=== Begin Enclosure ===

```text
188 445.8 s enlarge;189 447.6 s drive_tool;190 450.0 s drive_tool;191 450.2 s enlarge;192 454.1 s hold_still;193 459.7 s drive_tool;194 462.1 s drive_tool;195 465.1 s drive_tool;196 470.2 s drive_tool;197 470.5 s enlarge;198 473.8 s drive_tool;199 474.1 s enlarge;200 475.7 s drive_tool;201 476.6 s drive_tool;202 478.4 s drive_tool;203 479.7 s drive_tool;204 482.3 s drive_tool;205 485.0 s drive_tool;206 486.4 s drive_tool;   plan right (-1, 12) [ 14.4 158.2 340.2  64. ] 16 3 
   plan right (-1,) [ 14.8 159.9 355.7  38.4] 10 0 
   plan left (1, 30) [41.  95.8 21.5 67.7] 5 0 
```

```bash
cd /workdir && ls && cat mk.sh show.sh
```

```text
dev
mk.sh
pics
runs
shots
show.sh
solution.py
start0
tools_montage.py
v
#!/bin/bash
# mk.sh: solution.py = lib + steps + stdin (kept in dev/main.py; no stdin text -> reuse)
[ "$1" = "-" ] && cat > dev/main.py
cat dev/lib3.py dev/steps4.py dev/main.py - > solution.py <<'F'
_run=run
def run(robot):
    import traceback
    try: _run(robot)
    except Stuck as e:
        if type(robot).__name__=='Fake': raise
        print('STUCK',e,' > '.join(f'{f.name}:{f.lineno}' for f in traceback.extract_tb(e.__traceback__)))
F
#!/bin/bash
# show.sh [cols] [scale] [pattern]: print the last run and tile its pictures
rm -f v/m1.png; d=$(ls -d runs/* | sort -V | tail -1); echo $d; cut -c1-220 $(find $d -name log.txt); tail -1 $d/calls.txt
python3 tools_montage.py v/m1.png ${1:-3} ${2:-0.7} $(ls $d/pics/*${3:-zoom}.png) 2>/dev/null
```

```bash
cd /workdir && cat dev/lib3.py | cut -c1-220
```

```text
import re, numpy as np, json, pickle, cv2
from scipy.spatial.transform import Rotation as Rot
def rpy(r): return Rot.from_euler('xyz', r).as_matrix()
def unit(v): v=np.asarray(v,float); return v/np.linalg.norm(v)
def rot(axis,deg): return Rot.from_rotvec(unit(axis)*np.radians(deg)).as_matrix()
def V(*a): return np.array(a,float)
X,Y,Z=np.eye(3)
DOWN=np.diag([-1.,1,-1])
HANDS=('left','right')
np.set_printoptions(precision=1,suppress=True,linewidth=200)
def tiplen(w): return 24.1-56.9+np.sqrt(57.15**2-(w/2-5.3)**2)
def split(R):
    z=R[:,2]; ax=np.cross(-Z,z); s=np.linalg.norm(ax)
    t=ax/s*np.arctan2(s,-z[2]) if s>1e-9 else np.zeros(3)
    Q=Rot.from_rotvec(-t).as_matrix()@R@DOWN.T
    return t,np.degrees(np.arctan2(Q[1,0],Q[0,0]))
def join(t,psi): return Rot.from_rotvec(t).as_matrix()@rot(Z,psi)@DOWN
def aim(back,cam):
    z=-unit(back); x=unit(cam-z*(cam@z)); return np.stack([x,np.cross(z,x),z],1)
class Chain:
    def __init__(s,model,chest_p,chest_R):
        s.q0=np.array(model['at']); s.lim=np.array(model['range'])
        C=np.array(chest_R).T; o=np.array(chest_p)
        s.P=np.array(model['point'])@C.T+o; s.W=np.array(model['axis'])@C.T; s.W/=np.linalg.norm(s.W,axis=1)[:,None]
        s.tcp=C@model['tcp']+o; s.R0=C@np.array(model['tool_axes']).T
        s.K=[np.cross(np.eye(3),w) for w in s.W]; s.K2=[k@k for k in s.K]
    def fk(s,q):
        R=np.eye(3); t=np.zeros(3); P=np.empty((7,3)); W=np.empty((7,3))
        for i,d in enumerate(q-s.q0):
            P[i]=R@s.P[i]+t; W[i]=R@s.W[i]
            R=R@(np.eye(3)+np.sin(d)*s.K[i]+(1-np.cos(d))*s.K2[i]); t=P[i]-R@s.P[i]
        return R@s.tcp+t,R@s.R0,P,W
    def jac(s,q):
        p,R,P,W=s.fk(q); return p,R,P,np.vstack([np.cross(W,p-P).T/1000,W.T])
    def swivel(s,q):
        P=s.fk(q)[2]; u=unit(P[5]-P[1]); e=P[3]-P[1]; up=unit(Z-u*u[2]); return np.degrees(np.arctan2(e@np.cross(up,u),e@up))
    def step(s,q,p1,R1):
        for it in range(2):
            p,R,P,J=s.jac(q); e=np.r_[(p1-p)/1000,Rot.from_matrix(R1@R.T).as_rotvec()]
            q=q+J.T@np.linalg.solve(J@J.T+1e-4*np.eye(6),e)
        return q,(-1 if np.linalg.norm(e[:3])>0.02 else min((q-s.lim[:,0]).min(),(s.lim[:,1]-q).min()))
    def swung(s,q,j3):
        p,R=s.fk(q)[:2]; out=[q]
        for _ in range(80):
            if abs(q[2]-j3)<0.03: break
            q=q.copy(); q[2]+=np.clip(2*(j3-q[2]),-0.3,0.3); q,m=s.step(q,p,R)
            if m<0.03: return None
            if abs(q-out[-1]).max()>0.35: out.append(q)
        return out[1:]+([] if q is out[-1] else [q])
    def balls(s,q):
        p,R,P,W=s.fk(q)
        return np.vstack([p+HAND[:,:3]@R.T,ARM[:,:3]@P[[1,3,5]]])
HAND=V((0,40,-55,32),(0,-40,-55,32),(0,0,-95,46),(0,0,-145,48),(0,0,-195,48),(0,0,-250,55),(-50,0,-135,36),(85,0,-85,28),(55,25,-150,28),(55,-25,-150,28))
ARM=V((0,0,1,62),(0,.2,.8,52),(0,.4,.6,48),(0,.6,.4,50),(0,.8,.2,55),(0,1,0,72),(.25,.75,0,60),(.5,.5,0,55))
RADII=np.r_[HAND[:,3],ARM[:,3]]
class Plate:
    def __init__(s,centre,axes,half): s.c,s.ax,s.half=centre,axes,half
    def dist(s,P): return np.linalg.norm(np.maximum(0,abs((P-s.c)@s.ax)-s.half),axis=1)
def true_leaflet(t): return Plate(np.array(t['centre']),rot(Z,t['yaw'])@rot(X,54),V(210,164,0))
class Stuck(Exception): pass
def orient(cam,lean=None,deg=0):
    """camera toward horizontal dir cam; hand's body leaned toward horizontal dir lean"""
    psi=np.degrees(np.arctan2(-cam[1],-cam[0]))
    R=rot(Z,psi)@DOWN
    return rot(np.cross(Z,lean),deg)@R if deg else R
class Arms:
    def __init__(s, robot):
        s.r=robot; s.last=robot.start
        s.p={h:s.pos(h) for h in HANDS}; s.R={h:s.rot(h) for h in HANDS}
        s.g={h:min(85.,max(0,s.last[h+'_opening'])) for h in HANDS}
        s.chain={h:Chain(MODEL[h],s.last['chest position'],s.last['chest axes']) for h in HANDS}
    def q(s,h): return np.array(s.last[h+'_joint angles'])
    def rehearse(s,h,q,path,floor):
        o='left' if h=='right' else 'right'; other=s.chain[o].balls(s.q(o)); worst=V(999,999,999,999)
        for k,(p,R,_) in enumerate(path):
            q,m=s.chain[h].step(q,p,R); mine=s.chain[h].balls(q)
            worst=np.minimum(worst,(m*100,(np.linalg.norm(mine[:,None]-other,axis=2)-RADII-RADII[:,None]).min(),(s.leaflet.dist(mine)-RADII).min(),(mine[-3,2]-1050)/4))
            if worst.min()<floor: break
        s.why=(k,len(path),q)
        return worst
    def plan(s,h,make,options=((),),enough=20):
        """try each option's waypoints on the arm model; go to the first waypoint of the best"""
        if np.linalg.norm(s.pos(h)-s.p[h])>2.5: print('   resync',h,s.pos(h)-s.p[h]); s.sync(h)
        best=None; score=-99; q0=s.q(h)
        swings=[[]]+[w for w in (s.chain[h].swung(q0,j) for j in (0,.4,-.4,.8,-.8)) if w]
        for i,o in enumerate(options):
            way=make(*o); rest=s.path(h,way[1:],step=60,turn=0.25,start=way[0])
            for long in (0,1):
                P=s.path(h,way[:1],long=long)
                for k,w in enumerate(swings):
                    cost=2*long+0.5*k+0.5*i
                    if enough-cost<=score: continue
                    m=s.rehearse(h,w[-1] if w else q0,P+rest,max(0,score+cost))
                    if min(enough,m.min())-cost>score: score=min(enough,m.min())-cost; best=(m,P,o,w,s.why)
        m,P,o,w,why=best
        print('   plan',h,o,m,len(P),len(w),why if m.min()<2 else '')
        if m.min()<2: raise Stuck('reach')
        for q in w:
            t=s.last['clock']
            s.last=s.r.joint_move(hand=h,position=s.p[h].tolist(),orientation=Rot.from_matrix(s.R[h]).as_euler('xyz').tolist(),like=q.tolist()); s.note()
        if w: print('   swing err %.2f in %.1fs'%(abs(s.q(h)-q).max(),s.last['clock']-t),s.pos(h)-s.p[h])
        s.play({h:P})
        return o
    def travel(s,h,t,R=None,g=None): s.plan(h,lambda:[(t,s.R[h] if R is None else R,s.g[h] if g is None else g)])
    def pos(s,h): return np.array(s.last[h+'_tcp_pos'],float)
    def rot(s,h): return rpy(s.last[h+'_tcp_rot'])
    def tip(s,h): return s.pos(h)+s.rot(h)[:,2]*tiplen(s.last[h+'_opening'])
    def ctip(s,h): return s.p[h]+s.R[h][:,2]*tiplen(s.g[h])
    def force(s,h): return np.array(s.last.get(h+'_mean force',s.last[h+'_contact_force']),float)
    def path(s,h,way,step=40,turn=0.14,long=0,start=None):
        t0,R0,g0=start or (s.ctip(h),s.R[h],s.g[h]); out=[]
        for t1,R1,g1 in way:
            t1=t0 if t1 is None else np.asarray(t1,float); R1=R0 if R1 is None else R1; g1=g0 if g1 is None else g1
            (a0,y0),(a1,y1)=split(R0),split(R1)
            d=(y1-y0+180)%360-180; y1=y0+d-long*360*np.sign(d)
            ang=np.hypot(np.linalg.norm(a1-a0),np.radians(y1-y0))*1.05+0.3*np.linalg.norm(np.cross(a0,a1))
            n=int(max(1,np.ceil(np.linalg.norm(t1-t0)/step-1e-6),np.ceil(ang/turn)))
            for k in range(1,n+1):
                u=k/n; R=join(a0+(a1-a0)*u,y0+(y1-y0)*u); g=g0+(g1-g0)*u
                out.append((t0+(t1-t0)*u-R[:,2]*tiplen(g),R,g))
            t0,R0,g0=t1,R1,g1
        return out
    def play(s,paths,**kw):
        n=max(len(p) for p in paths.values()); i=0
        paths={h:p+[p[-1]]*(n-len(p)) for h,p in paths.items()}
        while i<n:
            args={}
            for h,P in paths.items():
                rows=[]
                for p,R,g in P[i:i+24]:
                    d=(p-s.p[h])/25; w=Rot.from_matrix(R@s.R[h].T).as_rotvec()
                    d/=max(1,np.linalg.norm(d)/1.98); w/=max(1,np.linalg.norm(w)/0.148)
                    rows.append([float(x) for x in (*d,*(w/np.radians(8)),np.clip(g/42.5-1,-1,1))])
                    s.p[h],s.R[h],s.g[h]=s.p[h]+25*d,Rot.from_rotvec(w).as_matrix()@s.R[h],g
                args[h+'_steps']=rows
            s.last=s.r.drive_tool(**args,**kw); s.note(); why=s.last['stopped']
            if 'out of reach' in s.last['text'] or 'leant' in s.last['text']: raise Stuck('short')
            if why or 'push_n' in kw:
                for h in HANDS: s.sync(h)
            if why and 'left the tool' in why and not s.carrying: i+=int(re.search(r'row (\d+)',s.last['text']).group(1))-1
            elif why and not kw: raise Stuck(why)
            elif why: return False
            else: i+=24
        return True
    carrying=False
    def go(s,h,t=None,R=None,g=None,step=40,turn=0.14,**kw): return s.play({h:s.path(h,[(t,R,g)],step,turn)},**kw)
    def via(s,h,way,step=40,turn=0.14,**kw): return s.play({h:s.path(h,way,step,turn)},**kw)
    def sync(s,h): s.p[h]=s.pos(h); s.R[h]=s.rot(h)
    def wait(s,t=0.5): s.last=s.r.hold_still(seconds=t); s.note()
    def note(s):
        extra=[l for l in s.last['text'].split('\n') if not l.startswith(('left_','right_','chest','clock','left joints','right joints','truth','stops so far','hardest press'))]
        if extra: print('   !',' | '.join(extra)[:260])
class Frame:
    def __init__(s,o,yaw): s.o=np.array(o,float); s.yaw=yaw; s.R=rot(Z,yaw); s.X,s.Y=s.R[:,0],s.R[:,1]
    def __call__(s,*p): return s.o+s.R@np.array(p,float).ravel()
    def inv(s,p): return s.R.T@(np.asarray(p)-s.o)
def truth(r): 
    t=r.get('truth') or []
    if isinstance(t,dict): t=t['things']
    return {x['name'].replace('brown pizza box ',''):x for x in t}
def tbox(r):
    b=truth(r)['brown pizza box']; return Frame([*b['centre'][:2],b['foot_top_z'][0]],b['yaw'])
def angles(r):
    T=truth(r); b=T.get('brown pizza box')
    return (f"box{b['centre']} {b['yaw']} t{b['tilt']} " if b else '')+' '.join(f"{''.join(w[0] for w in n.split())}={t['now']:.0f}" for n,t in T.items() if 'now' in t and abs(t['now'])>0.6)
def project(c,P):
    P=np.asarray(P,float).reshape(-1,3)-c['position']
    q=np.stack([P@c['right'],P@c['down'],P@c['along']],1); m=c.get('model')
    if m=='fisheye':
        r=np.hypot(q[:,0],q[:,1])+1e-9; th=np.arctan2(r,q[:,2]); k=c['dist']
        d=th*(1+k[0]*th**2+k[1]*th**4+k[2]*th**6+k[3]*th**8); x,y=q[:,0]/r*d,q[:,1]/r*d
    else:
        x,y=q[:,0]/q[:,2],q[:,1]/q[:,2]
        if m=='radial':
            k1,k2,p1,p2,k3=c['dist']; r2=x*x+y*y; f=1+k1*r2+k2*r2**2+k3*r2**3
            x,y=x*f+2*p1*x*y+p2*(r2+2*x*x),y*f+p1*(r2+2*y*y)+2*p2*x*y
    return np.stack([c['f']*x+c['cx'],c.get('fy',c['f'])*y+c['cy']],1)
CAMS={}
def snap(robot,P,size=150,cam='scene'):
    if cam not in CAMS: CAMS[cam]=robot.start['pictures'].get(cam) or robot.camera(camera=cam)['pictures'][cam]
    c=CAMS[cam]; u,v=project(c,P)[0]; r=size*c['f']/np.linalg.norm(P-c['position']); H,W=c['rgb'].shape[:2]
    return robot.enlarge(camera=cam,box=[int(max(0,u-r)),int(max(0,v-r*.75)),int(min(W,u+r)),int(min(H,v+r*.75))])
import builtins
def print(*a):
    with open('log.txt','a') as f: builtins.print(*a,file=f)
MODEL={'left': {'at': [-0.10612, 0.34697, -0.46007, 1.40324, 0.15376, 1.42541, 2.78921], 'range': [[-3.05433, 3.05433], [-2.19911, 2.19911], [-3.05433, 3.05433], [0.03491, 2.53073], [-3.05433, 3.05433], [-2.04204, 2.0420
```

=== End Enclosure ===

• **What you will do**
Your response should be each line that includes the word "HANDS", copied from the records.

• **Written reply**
HANDS=('left','right')
        s.p={h:s.pos(h) for h in HANDS}; s.R={h:s.rot(h) for h in HANDS}
        s.g={h:min(85.,max(0,s.last[h+'_opening'])) for h in HANDS}
        s.chain={h:Chain(MODEL[h],s.last['chest position'],s.last['chest axes']) for h in HANDS}
                for h in HANDS: s.sync(h)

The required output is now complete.